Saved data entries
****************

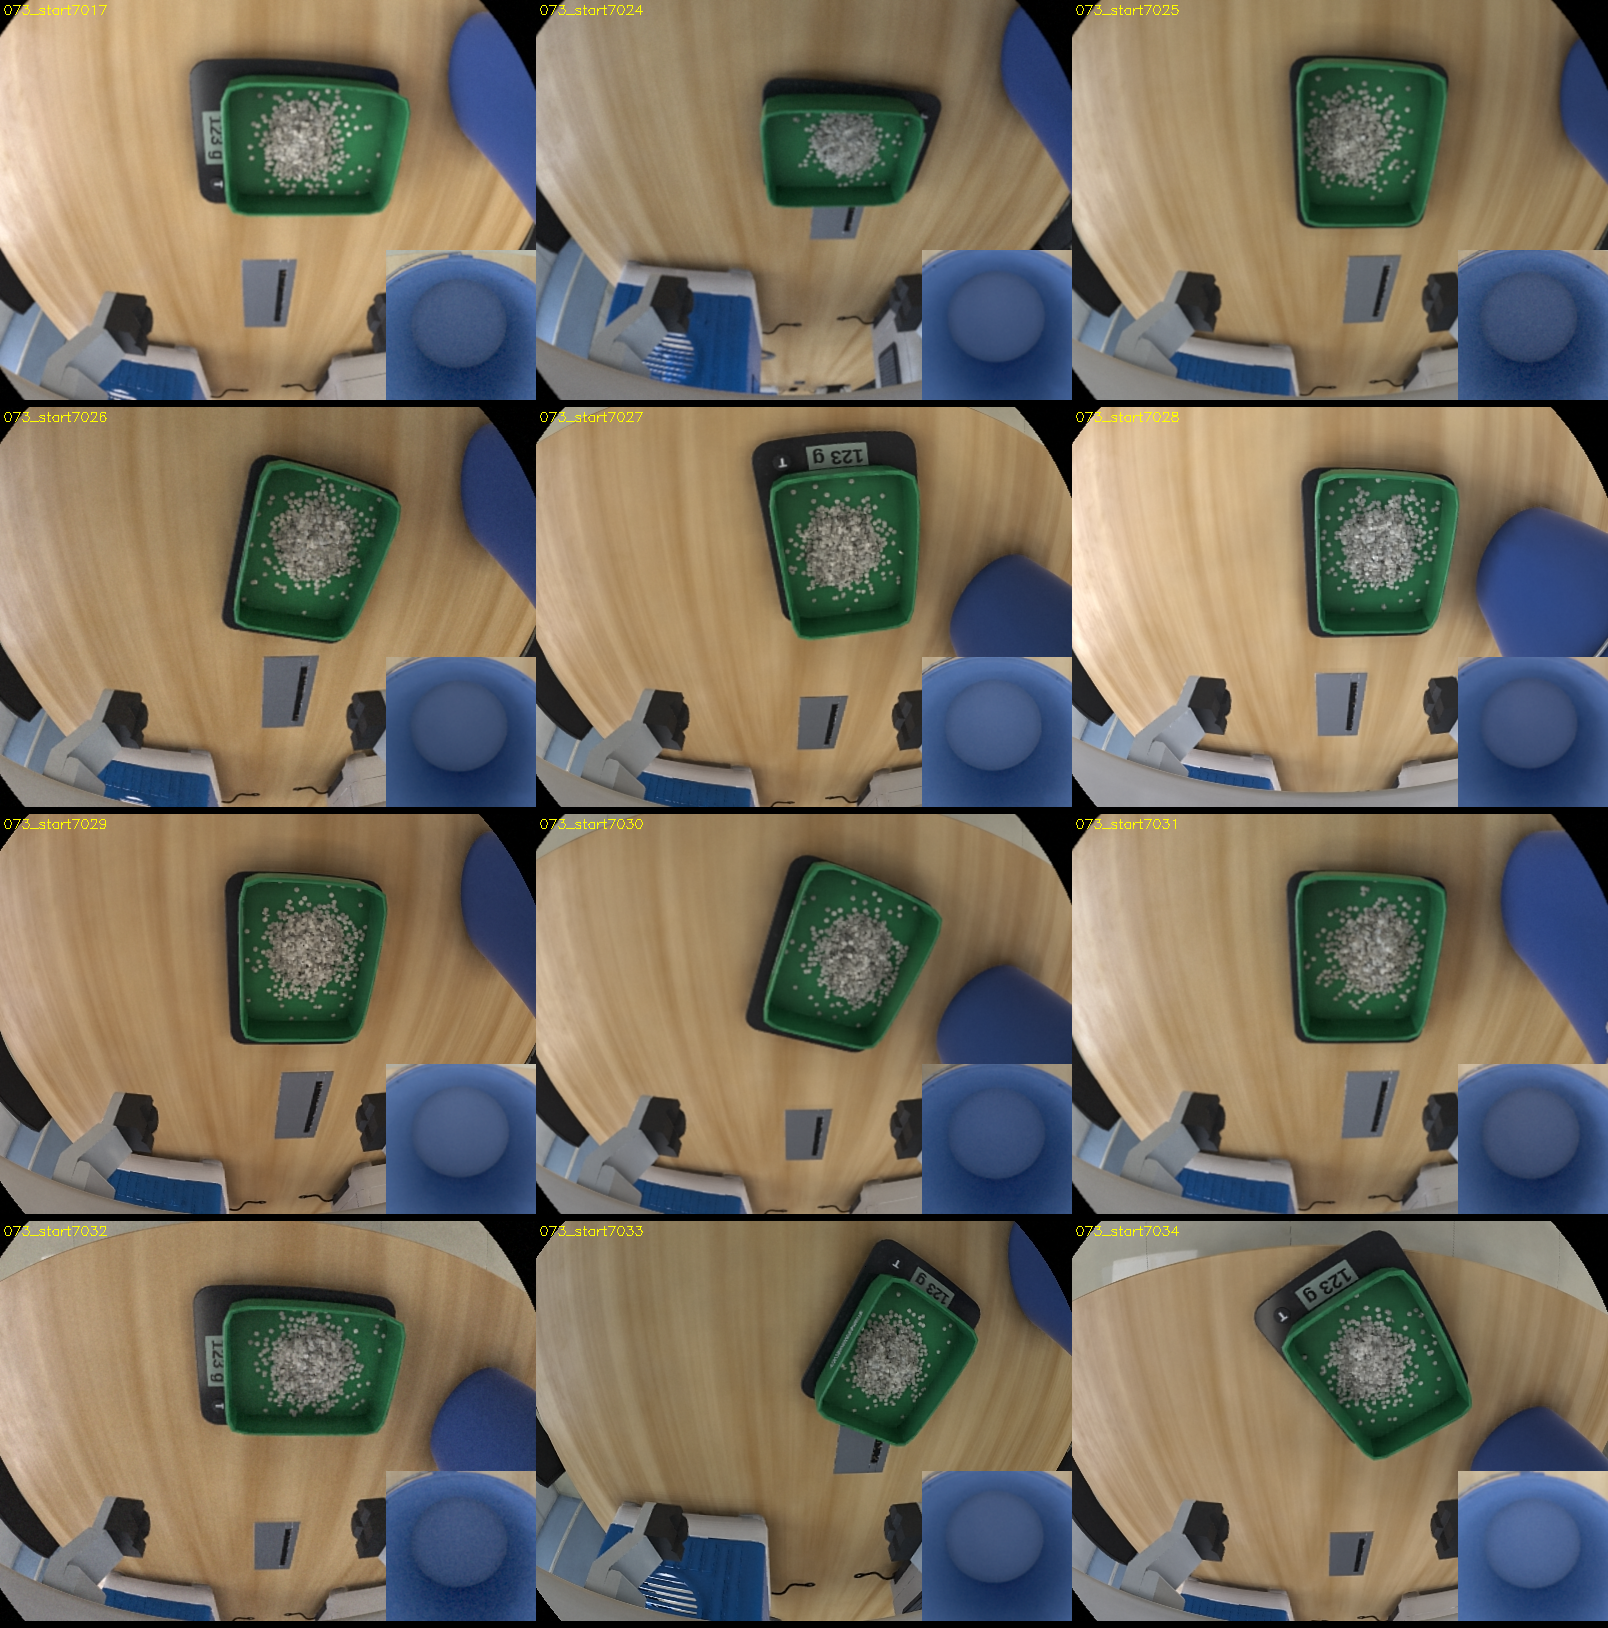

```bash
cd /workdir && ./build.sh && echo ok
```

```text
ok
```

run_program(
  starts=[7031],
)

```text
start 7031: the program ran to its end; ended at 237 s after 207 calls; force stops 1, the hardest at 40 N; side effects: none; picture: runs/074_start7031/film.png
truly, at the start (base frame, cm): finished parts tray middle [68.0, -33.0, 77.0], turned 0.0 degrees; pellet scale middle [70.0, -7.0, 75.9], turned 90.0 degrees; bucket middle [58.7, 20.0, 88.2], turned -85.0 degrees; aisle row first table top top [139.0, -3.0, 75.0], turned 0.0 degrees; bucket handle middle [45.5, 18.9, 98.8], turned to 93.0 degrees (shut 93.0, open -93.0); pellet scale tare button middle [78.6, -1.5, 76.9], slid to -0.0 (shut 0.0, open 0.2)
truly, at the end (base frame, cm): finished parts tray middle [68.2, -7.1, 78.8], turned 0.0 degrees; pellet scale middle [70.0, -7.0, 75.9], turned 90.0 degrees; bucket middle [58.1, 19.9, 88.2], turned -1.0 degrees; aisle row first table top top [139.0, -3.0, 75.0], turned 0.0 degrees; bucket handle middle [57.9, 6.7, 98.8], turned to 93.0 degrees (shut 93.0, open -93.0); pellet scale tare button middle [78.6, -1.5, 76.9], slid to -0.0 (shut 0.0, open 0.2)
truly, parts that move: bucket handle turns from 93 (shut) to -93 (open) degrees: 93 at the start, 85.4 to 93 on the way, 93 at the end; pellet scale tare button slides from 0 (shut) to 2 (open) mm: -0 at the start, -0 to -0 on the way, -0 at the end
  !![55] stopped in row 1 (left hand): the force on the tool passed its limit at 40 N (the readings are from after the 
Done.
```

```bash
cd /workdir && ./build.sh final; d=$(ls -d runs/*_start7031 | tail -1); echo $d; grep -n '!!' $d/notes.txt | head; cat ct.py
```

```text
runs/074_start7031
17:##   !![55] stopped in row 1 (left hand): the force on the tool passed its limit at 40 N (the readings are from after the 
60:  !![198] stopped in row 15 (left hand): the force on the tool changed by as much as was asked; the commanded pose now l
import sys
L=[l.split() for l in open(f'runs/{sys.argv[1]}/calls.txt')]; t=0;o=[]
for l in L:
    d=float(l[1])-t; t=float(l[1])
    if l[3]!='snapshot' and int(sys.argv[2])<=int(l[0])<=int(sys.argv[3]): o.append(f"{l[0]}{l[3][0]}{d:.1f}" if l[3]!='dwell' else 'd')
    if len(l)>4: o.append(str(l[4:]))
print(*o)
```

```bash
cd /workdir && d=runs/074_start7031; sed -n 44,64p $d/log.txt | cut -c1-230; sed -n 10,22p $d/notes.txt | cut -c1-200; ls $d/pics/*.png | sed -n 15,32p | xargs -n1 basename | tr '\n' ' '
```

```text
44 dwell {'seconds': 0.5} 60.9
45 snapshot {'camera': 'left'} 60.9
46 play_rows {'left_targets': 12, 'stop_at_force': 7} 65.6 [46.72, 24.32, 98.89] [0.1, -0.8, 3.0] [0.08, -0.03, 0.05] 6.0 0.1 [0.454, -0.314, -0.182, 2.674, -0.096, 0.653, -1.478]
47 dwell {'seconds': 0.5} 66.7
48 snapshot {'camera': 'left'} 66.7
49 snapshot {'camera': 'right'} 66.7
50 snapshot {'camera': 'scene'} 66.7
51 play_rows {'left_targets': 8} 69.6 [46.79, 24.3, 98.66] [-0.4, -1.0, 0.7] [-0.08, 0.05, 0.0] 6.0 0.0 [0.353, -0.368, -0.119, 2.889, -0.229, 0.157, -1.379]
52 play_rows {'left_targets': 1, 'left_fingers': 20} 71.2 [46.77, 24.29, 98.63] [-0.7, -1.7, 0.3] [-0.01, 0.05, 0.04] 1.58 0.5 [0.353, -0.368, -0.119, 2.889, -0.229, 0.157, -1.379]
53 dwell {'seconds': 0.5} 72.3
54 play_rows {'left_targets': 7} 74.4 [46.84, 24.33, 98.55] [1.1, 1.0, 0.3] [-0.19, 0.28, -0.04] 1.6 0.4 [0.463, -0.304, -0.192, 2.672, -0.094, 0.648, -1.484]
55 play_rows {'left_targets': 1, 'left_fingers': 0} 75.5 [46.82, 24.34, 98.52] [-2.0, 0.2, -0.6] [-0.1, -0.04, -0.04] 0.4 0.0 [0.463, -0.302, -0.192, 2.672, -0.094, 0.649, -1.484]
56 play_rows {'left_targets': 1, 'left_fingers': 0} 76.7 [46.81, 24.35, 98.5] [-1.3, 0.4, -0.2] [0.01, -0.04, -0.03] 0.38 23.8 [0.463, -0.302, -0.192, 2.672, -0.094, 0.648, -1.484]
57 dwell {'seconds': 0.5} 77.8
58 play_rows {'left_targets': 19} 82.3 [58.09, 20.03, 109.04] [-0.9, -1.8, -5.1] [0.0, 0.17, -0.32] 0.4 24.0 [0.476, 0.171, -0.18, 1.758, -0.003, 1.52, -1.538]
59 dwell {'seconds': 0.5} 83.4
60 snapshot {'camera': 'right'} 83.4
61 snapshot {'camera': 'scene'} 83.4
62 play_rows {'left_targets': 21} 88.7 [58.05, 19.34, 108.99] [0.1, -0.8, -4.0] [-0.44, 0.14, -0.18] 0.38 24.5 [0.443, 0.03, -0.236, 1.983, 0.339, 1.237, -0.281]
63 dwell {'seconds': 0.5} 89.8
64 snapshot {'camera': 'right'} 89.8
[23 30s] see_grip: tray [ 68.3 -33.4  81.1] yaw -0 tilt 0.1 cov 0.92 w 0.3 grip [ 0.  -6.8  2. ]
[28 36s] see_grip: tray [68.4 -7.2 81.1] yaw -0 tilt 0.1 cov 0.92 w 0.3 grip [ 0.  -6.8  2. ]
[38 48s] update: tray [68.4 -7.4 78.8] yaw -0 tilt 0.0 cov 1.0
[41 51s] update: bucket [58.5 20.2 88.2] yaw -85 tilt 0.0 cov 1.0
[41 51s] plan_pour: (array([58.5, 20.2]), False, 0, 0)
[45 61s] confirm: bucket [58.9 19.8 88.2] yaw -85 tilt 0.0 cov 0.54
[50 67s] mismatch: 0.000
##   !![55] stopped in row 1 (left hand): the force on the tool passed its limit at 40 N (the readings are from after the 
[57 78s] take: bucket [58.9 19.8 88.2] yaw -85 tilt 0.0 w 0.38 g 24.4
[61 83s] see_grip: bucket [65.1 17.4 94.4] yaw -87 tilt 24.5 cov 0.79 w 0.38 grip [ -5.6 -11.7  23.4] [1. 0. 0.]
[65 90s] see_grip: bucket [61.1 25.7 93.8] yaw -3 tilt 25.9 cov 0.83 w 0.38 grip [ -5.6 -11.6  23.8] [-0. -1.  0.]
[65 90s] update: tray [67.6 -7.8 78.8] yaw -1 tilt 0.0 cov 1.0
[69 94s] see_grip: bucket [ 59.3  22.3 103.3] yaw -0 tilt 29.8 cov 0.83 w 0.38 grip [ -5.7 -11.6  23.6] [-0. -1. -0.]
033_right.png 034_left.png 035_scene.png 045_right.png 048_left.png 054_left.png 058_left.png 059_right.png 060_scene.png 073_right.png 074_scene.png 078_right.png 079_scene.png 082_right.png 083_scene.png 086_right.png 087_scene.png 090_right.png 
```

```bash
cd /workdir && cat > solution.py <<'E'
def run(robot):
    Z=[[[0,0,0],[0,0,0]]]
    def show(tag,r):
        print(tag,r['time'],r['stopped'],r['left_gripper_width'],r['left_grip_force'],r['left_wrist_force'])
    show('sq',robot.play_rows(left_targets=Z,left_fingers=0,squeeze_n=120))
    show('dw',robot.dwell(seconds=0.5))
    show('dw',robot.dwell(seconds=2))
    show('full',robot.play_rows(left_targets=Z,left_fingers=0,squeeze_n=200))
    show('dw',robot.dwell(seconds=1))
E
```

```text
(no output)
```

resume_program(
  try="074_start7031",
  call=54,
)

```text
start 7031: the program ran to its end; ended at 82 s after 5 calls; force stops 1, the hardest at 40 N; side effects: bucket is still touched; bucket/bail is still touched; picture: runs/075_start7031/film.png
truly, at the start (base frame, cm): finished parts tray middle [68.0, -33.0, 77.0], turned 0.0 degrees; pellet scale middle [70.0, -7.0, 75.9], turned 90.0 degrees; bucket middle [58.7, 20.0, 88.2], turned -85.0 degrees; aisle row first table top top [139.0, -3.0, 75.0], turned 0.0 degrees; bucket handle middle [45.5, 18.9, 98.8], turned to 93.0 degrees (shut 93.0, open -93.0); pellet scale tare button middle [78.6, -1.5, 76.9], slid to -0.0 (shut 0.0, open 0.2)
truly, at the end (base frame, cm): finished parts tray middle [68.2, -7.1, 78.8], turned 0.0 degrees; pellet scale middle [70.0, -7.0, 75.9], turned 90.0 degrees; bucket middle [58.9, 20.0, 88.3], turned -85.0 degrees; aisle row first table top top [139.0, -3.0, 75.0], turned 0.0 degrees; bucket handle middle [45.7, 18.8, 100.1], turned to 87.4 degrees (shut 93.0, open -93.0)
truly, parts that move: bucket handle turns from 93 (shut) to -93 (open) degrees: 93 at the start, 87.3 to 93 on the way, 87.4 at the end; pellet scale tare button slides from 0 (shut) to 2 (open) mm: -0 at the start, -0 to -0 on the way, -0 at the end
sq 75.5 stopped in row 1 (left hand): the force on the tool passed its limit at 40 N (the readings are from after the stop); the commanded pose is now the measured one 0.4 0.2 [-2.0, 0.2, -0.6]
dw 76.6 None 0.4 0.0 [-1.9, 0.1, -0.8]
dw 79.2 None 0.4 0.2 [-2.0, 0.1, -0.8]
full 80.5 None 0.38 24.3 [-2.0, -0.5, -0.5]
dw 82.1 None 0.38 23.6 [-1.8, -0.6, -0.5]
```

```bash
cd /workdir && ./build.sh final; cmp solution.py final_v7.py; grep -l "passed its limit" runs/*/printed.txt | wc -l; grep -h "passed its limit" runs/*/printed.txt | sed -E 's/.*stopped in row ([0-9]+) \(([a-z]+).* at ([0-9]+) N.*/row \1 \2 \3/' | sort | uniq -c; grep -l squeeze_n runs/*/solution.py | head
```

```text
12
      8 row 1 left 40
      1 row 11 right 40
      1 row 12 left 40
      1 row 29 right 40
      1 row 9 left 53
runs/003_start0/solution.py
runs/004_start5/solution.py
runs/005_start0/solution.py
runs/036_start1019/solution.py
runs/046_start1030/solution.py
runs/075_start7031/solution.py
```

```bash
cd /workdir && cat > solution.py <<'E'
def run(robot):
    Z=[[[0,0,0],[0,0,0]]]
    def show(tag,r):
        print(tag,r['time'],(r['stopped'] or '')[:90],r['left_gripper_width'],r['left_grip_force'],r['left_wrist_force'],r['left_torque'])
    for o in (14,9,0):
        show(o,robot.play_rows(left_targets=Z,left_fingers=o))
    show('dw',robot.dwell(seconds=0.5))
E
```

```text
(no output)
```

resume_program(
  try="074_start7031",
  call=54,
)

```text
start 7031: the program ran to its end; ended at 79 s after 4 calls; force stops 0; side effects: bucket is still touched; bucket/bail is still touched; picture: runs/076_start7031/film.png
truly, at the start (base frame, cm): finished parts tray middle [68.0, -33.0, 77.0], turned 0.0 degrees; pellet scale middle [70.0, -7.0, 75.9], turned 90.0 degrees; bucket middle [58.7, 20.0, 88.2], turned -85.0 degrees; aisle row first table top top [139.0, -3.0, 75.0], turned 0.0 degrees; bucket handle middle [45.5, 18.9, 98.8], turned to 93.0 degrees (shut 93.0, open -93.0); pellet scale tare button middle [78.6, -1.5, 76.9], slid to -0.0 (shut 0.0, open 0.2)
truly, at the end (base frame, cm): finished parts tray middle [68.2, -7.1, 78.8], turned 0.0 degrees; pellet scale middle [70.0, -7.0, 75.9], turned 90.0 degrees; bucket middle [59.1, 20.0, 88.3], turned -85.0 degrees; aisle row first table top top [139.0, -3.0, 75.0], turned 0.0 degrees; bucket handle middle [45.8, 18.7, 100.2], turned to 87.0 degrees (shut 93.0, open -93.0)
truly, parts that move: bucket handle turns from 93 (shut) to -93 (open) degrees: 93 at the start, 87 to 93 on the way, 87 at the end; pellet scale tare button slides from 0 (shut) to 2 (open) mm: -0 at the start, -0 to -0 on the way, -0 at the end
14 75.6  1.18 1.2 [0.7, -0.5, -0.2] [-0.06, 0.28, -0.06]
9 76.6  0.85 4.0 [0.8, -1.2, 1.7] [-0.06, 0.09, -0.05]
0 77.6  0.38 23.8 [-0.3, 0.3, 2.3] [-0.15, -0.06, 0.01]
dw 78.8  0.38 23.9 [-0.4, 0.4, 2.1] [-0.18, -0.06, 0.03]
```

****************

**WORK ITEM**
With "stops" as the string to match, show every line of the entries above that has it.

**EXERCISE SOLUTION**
start 7031: the program ran to its end; ended at 237 s after 207 calls; force stops 1, the hardest at 40 N; side effects: none; picture: runs/074_start7031/film.png
start 7031: the program ran to its end; ended at 82 s after 5 calls; force stops 1, the hardest at 40 N; side effects: bucket is still touched; bucket/bail is still touched; picture: runs/075_start7031/film.png
start 7031: the program ran to its end; ended at 79 s after 4 calls; force stops 0; side effects: bucket is still touched; bucket/bail is still touched; picture: runs/076_start7031/film.png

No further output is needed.